We must here notice a point raised in the argument of counsel for plaintiff in error on the hearing of the ease in this court, that the court below had no jurisdiction over the person of the libellee, because of a defect in the return to the writ; counsel for defendant in error cites in support of his position the case of Cadogan, appellant, v. The Republic of Liberia, appellee (I Lib. L. R. 523).  

In our opinion the cases are not analogous. In the case cited, there was no return to the writ of arrest; while in this case the marshal made a return, in which he stated that he had attempted to arrest the libellee, who showed a willingness to submit to the arrest, but that he had been obstructed by the captain. Subsequently libellant made his appearance in court. We are of the opinion that no further return was necessary to give the court jurisdiction over the person of libellee.  

The court below, therefore, did not err in denying the motion to exercise jurisdiction; and, in the absence of a demand from libellee for time to prepare an answer, in proceeding to try the cause, especially as the libellee, on the denying of the motion, joined issue with libellant by pleading not guilty. It was also assigned as error that the judge entered judgment against libellant and requested him to execute an indemnity bond instead of an appeal bond.
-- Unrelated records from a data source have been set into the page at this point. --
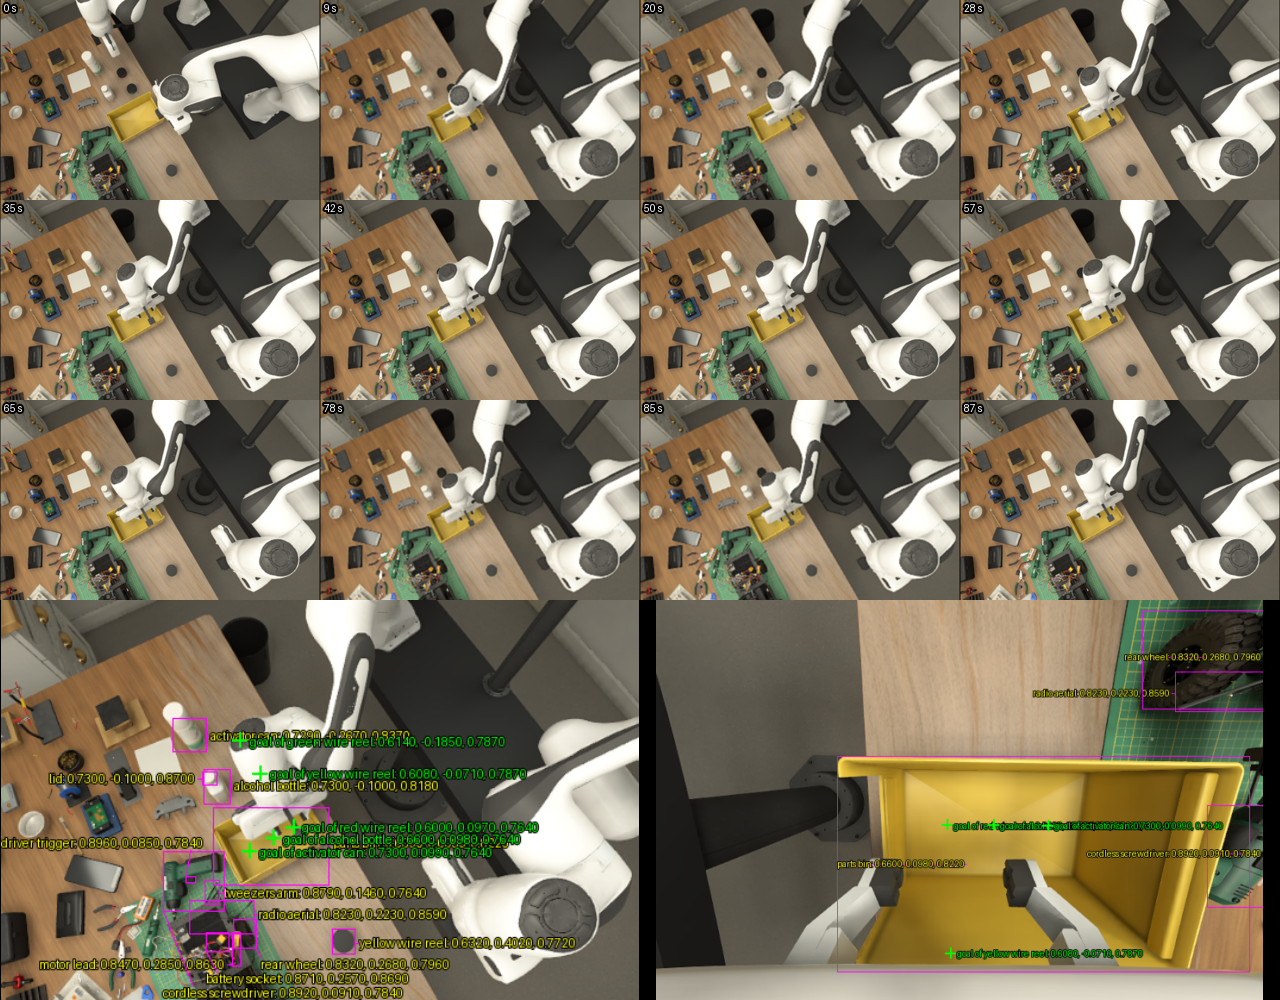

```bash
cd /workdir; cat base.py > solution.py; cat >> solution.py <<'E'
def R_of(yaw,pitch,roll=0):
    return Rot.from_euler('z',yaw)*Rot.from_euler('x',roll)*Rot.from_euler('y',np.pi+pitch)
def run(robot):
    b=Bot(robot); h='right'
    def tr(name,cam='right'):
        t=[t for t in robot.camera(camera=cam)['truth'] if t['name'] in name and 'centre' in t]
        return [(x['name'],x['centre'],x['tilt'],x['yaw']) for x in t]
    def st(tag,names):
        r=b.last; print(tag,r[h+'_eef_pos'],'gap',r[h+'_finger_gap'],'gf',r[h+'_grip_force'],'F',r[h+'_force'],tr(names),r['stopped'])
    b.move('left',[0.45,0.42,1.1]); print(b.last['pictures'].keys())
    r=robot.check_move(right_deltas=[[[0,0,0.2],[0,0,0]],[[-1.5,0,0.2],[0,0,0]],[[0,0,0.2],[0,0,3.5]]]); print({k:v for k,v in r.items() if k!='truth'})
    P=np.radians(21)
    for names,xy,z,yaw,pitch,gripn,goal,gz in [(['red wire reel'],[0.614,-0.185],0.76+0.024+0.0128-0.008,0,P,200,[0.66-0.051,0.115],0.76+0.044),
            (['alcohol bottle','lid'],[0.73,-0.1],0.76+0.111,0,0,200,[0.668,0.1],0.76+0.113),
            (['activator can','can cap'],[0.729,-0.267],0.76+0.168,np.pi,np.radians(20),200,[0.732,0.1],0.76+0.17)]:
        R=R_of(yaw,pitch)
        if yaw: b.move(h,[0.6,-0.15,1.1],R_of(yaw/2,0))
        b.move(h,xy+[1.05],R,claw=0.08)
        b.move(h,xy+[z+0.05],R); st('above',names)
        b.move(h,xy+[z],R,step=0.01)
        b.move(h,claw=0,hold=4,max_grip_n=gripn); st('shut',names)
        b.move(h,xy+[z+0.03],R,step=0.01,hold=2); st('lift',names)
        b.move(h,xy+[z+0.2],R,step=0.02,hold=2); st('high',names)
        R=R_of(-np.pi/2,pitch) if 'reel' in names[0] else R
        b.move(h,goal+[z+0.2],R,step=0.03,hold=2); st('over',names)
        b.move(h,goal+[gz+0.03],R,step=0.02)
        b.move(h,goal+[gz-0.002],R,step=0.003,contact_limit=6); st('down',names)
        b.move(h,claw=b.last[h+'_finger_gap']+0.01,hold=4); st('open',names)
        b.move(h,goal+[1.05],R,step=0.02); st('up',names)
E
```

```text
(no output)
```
We find on referring to the records, that on the trial of the cause, the only witnesses offered were those on the part of the libellant, libellee having waived the right to offer any witnesses, resting upon the evidence of libellant.  

It was in the province of the judge, if, in his opinion, .libellant’s case was supported by the evidence, to enter judgment in his favor; and as there is nothing in the records to show that the court compelled libellee to execute the indemnity bond and that exceptions were taken thereto at the time, this court will not disturb the judgment.  

The judgment of the court below is therefore affirmed with costs.  

C. B. Dunbar and C. A. Minor, for plaintiff in error.  Arthur Barclay, for defendant in error.